3.6. Multi-Objective Optimization

3.6.1. Methodology and Findings

Simultaneously optimizing multiple responses poses several challenges in attaining optimal values for each response. Therefore, the most viable approach to achieving results that align with all conditions is through multi-objective optimization. This entails identifying the best possible responses by employing multi-objective optimization techniques, followed by the development and validation of ANOVA models for all responses. The global desirability function utilized for RSM optimization is delineated in Equation (12) [66].

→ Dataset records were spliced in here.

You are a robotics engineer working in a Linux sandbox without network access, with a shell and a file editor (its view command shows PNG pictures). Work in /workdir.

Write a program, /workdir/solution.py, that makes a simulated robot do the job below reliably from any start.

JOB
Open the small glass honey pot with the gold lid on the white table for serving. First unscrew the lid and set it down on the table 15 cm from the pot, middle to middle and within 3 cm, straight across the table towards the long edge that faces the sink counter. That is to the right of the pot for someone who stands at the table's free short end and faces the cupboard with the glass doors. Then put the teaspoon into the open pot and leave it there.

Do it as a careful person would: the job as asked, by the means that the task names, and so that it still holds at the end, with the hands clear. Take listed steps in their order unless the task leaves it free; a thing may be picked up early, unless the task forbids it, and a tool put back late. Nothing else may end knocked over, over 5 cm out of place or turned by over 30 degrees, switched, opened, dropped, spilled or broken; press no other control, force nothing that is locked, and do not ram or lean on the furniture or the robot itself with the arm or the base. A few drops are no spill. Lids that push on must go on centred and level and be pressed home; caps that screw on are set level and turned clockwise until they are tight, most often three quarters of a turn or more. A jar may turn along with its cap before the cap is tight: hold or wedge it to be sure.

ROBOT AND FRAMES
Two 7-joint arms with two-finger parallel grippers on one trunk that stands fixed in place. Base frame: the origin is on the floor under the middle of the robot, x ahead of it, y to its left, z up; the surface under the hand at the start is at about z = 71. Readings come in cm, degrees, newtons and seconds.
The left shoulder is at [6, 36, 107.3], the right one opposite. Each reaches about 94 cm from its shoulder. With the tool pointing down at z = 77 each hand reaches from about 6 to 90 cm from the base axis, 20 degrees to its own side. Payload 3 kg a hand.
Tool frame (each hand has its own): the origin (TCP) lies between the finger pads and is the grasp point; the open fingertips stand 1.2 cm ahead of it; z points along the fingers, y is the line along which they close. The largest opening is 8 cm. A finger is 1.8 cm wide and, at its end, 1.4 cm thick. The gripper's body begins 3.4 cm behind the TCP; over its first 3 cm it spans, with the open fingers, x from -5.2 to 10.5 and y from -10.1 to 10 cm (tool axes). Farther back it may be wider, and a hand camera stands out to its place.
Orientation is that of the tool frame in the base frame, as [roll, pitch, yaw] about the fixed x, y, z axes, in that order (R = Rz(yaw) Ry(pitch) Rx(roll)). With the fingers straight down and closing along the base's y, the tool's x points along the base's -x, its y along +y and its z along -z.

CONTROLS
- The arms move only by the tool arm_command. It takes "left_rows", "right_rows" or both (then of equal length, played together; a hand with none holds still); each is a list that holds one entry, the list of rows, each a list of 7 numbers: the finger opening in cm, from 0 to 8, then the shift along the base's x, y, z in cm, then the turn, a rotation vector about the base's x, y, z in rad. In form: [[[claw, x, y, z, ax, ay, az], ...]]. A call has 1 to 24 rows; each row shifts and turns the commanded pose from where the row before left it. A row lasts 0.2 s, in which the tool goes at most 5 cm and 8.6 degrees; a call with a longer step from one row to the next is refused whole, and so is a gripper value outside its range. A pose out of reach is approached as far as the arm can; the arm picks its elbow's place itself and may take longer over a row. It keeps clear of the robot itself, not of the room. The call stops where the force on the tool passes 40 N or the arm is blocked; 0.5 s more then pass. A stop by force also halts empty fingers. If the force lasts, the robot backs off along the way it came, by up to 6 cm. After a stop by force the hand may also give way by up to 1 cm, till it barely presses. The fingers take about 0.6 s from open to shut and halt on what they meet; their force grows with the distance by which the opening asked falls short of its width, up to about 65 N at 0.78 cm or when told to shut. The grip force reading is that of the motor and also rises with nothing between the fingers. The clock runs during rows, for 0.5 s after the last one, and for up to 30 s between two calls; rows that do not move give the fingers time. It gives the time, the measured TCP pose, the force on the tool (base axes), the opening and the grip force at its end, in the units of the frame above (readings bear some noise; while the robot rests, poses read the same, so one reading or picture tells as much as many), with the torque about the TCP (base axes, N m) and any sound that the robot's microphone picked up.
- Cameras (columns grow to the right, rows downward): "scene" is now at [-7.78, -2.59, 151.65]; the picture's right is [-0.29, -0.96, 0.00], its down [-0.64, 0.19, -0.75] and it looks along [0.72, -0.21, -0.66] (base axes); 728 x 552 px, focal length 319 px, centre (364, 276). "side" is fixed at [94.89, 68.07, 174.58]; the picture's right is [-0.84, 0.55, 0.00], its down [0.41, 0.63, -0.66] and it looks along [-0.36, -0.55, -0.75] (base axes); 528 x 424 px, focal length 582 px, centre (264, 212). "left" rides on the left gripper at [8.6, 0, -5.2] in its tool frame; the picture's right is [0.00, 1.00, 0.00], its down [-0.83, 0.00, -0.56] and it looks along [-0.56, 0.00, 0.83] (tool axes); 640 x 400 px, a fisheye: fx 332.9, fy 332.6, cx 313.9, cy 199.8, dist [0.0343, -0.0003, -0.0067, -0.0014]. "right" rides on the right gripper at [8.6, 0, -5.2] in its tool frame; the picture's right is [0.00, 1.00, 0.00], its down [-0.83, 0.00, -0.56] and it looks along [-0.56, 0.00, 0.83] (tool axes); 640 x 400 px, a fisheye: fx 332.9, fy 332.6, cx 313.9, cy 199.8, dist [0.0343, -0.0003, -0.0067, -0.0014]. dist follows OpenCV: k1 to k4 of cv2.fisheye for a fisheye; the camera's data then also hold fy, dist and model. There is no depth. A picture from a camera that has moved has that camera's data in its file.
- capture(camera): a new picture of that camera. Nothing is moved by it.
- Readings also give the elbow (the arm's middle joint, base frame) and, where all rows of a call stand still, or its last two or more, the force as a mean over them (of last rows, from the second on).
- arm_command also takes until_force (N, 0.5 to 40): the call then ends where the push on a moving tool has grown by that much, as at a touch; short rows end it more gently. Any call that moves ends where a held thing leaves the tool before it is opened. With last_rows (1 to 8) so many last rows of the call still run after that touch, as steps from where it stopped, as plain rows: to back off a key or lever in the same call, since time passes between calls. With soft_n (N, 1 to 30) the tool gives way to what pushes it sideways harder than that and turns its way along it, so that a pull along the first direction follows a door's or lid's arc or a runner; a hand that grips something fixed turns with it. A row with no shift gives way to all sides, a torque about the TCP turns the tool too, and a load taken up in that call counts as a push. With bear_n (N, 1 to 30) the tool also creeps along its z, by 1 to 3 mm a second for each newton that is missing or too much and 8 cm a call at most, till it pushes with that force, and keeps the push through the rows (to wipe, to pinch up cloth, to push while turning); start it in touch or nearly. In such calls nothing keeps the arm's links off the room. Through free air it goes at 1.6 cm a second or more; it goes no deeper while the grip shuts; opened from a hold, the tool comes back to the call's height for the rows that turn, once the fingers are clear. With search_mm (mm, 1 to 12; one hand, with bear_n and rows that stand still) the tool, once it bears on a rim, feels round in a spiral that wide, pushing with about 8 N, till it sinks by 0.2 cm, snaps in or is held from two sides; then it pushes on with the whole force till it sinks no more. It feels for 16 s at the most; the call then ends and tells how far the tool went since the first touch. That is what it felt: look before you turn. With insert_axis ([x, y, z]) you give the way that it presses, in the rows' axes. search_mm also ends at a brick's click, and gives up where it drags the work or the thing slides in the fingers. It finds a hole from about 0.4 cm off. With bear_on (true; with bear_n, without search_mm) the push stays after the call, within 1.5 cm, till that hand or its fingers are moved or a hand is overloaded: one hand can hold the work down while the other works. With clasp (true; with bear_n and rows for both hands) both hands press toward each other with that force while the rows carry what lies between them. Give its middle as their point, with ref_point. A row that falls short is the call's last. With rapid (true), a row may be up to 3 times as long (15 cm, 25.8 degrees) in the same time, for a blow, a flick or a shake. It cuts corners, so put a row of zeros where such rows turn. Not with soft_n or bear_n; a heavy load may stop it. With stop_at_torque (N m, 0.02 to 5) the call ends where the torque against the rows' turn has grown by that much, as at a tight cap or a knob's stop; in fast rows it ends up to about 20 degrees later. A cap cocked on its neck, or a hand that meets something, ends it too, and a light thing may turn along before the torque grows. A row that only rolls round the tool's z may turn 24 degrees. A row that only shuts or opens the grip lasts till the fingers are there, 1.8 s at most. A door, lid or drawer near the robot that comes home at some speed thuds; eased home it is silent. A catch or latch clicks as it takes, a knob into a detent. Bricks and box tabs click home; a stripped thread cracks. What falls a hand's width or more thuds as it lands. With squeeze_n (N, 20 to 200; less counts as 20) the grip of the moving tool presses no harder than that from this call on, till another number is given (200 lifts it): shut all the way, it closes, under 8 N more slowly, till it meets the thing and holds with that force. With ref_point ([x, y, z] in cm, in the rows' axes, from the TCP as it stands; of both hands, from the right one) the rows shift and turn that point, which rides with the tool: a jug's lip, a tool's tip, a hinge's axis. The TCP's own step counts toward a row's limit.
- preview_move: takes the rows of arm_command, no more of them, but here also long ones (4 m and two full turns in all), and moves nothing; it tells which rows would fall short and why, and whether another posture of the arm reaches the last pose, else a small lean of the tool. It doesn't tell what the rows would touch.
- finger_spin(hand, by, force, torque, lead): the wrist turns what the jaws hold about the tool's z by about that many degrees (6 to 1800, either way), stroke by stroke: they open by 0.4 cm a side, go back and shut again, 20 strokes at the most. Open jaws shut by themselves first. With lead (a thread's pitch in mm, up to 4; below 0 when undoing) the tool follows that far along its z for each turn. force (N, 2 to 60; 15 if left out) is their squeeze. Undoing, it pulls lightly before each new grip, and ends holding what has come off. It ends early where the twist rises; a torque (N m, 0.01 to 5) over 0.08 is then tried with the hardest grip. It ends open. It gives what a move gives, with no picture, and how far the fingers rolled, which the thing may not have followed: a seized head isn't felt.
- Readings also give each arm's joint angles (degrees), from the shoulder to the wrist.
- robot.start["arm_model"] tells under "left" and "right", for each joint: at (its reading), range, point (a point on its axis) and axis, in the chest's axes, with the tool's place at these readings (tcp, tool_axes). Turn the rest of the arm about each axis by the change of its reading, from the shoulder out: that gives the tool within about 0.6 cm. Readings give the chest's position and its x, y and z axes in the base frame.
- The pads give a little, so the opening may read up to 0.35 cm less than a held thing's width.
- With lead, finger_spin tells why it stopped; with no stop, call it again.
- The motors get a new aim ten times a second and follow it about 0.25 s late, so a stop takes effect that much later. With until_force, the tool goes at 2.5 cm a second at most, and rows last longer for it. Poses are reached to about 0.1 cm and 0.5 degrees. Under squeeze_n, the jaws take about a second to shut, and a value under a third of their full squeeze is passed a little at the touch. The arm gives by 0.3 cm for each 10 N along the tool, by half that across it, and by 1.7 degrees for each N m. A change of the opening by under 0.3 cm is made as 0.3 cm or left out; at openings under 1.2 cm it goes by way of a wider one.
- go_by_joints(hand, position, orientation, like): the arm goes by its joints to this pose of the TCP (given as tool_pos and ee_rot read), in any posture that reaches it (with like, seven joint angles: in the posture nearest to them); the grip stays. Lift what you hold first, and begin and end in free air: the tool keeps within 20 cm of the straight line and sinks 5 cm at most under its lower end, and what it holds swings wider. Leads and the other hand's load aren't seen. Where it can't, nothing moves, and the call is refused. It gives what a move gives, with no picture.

$$D={\left(d_1^{r_1}{d}_2^{r_2}{d}_3^{r_3}\dots d_n^{r_n}\right)}^{{\displaystyle \raisebox{1ex}{$1$}\!\left/ \!\raisebox{-1ex}{$\sum r_i$}\right.}}={[{{\displaystyle \int }}_{i=1}^n{d}_i^{r_i}]}^{{\displaystyle \raisebox{1ex}{$1$}\!\left/ \!\raisebox{-1ex}{$\sum r_i$}\right.}}$$

(12)

where $n$ denotes the number of dependent variables and independent variables. The research simultaneously optimizes two independent variables (GNPs and IR-PET) and seven responses (slump value, compressive strength, elastic modulus, flexural strength, flexural toughness, ductility index, and drying shrinkage). The importance of each factor lies between 1 and 5, with 1 being the least important and 5 being the most important. The variable of the desirability function takes a value from 0 to 1, and 1 indicates the desired outcome, while 0 emphasizes the non-desired outcome. The desirability value of the optimal solution is determined by the geometric mean value of all individual desirability. The research uses multi-objective optimization to obtain optimal solutions. The main aim is to minimize the use of GNPs as well as maximize the use of IR-PET.

Therefore, the goal set for GNPs was minimized, and IR-PET was set as maximized. Furthermore, some responses such as compressive strength, elastic modulus, and flexural strength were to be maximized, while other responses, like flexural toughness and the ductility index, were maximized.

Table 9. Definitions of factors and responses in the multi-objective optimization problem.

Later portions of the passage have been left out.